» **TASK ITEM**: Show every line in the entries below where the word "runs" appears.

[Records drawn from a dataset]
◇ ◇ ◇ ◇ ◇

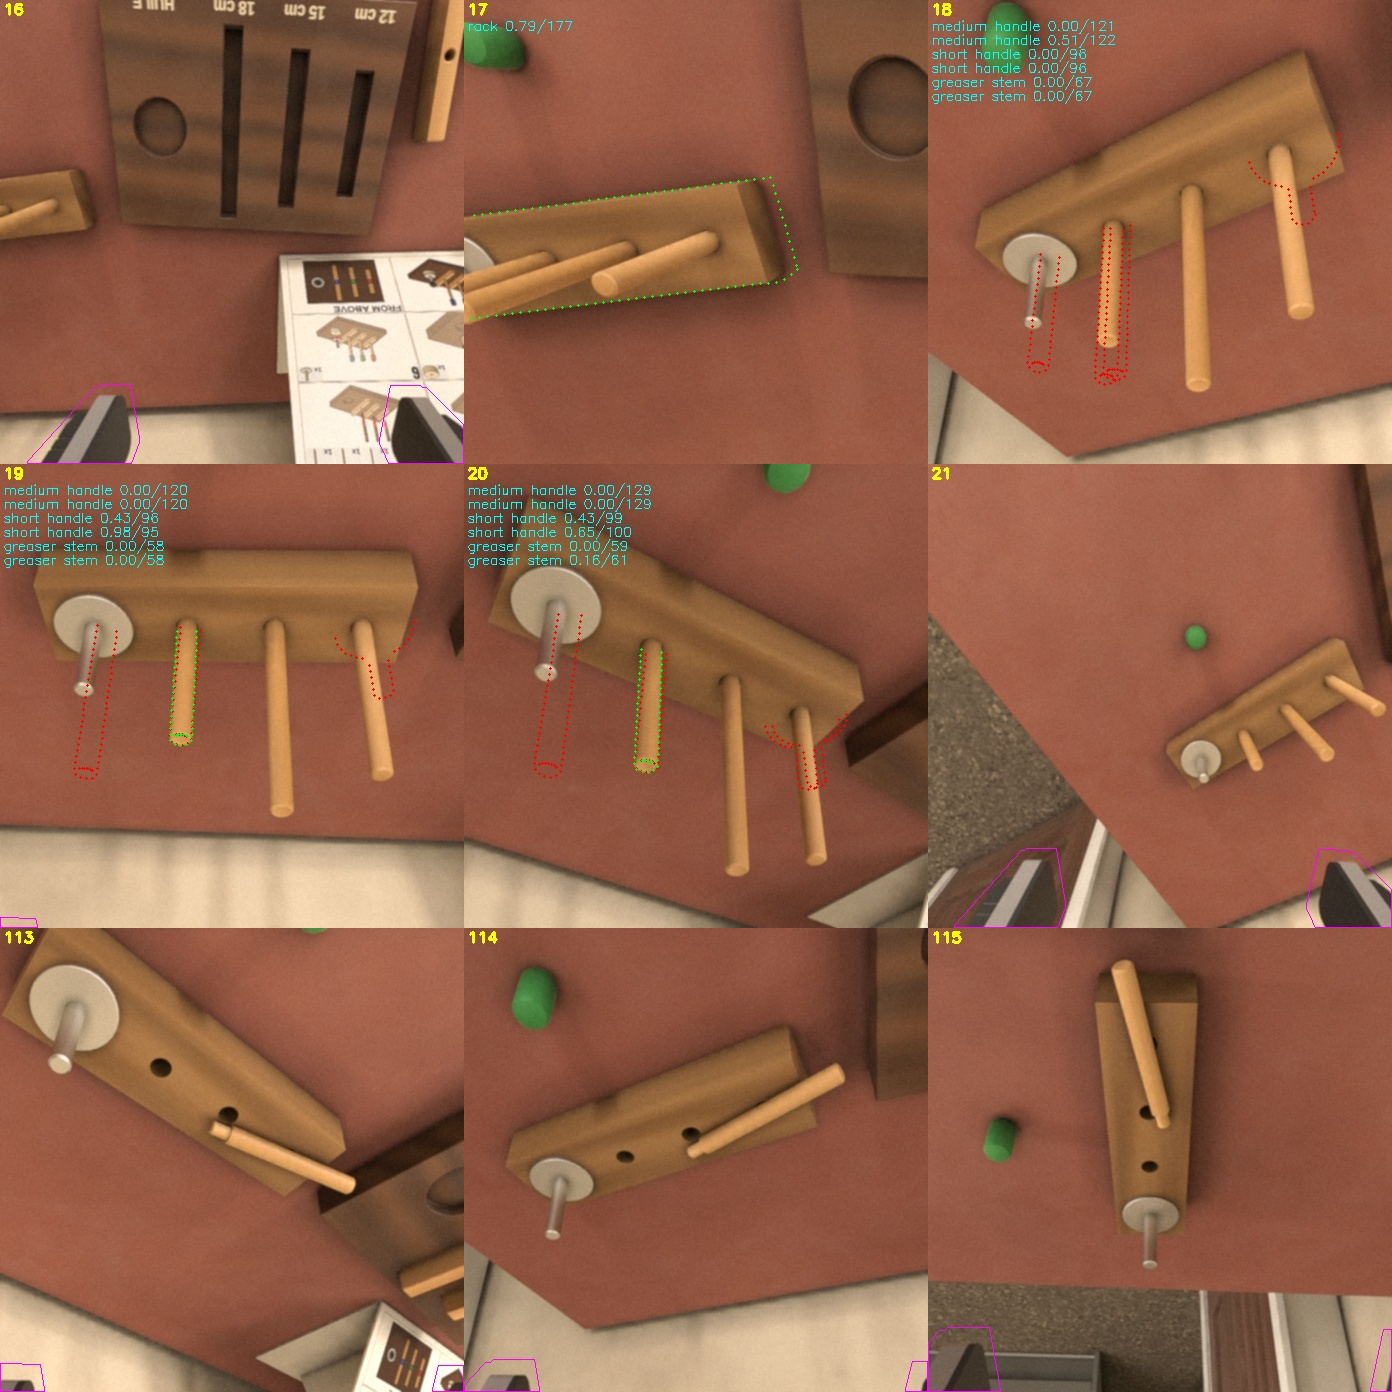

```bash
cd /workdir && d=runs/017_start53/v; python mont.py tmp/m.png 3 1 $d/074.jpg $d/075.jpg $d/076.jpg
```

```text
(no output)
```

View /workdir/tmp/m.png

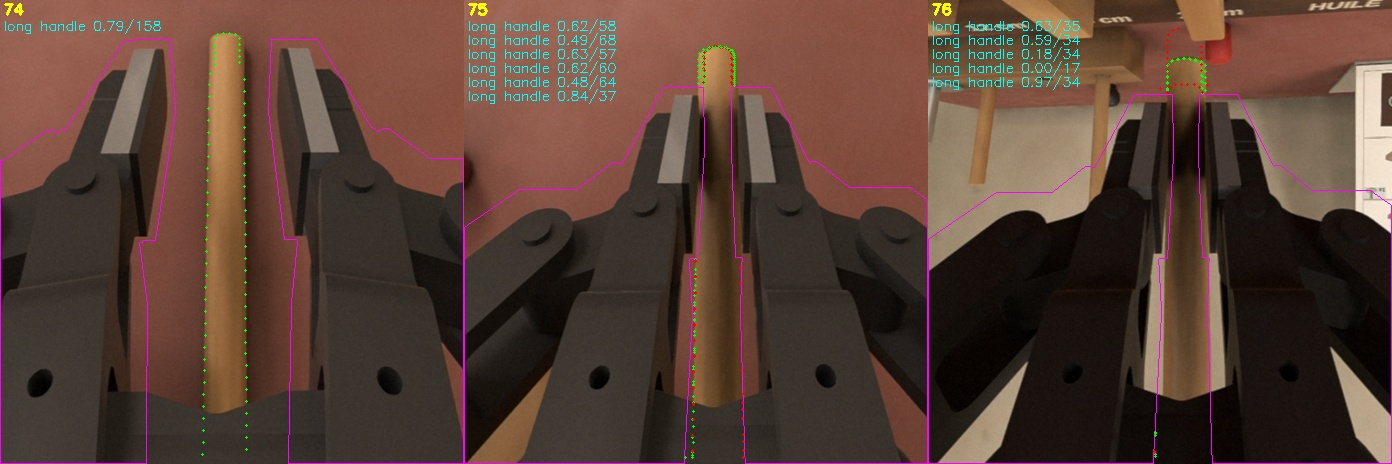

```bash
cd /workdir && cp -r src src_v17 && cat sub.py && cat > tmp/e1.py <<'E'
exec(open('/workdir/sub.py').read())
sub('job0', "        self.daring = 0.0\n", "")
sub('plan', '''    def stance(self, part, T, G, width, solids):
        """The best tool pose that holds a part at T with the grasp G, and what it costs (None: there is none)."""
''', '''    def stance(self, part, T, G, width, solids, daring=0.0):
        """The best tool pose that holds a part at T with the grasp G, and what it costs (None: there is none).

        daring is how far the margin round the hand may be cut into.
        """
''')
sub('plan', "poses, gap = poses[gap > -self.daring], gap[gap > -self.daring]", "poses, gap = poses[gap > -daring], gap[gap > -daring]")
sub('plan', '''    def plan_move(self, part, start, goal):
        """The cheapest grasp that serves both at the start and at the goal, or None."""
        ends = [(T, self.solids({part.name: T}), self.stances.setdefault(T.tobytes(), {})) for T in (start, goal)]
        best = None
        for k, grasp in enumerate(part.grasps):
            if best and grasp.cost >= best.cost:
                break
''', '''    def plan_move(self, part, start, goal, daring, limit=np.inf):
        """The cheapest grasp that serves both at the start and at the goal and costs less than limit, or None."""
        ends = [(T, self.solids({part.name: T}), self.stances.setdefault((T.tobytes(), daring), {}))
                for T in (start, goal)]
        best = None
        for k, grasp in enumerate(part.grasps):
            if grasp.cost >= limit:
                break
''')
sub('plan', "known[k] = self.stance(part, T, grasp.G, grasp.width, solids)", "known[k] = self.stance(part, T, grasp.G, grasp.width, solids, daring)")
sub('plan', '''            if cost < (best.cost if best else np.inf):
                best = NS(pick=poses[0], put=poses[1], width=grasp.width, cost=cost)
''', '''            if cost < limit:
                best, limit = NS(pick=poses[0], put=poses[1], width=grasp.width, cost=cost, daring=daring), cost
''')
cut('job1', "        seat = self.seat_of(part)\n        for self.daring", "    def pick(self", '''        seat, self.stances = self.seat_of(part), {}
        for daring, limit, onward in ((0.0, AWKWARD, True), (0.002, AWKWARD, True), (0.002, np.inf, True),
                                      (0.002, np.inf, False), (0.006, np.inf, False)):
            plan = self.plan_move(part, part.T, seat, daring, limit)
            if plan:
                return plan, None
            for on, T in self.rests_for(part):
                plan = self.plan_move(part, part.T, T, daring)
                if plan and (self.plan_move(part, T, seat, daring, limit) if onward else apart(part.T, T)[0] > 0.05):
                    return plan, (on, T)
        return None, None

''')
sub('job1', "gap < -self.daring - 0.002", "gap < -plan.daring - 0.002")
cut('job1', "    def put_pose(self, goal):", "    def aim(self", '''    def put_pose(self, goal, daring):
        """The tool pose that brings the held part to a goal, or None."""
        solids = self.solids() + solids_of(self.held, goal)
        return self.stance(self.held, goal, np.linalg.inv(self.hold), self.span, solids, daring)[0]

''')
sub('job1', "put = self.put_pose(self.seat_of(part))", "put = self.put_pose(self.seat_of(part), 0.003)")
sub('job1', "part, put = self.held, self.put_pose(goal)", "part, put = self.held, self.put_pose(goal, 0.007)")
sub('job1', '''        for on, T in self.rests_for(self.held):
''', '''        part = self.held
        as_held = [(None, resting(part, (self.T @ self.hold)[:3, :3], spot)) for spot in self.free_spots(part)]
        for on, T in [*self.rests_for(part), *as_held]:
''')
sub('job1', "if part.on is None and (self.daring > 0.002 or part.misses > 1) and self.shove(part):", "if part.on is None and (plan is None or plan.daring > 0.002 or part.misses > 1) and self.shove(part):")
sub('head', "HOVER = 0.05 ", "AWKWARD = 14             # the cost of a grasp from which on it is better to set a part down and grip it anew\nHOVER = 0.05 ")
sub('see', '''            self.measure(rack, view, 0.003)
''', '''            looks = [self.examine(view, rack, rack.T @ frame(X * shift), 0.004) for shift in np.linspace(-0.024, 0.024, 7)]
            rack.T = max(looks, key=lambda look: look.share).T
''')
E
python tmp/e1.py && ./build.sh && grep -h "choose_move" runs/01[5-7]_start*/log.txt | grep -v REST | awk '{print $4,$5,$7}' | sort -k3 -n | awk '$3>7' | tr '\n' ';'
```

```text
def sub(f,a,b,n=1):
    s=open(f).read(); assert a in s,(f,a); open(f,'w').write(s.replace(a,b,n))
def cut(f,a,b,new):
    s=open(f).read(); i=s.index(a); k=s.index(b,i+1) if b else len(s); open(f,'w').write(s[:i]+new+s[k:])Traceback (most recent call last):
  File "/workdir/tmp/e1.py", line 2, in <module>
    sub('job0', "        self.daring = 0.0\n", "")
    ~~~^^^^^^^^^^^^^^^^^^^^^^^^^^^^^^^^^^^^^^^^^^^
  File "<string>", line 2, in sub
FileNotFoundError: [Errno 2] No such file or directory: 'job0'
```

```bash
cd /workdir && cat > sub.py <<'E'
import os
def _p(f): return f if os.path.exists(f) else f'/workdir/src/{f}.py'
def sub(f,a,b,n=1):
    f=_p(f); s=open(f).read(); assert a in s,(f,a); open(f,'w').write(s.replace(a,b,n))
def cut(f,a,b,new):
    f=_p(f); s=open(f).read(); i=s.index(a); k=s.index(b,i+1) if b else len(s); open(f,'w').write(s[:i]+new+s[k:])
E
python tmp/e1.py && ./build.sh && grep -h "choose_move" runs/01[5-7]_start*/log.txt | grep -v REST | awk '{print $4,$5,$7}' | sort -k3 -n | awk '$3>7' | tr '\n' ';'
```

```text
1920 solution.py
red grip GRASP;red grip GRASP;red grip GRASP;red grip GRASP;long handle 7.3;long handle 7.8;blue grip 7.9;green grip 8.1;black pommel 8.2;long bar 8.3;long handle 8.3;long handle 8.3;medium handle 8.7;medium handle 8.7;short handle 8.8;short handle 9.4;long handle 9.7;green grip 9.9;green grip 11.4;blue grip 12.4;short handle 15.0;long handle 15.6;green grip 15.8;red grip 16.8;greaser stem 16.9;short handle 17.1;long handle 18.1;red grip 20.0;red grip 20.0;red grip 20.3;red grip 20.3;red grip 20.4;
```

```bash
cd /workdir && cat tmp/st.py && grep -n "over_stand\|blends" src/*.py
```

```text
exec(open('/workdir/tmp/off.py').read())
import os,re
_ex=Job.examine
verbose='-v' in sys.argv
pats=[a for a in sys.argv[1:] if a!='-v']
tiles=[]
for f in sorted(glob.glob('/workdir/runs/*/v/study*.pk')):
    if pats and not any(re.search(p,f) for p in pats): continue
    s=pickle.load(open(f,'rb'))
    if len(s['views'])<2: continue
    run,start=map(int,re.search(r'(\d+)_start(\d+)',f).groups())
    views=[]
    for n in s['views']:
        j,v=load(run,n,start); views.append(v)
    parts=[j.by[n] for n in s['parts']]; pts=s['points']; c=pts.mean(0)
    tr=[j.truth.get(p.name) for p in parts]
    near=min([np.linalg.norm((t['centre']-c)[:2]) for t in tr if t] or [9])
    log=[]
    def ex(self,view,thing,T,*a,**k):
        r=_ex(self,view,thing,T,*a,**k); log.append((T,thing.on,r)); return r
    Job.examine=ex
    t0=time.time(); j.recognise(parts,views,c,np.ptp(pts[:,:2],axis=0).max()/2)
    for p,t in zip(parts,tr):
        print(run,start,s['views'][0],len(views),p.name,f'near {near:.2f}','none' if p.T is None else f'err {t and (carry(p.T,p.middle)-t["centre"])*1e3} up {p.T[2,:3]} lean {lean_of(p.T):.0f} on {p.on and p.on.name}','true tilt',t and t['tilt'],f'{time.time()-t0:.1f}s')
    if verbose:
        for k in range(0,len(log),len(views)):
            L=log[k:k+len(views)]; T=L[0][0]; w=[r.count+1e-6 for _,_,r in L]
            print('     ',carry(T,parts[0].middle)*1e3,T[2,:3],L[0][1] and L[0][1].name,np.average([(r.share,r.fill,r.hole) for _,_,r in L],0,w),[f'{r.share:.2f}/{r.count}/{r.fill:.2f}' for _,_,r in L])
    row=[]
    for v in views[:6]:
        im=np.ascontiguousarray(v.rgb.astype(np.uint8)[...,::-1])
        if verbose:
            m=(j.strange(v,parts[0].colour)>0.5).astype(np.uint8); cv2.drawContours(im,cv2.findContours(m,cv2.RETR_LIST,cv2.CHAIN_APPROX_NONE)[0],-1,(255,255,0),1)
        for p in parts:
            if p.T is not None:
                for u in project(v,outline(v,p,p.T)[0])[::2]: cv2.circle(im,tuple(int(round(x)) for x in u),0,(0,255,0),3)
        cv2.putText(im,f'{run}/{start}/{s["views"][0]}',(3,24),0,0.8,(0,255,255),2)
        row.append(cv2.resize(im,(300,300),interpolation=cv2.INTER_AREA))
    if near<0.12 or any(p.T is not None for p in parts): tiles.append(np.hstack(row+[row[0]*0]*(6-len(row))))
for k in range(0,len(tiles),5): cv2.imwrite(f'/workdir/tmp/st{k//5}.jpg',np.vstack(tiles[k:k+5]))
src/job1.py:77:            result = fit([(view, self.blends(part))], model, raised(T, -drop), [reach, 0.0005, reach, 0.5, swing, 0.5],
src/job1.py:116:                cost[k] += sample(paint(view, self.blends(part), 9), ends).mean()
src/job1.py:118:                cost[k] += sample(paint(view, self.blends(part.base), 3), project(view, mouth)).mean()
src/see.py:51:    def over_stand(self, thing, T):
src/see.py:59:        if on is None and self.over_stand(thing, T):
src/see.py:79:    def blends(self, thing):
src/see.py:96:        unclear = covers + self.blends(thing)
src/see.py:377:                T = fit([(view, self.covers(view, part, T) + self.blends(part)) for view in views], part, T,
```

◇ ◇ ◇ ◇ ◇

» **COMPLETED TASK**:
cd /workdir && d=runs/017_start53/v; python mont.py tmp/m.png 3 1 $d/074.jpg $d/075.jpg $d/076.jpg
python tmp/e1.py && ./build.sh && grep -h "choose_move" runs/01[5-7]_start*/log.txt | grep -v REST | awk '{print $4,$5,$7}' | sort -k3 -n | awk '$3>7' | tr '\n' ';'
python tmp/e1.py && ./build.sh && grep -h "choose_move" runs/01[5-7]_start*/log.txt | grep -v REST | awk '{print $4,$5,$7}' | sort -k3 -n | awk '$3>7' | tr '\n' ';'
for f in sorted(glob.glob('/workdir/runs/*/v/study*.pk')):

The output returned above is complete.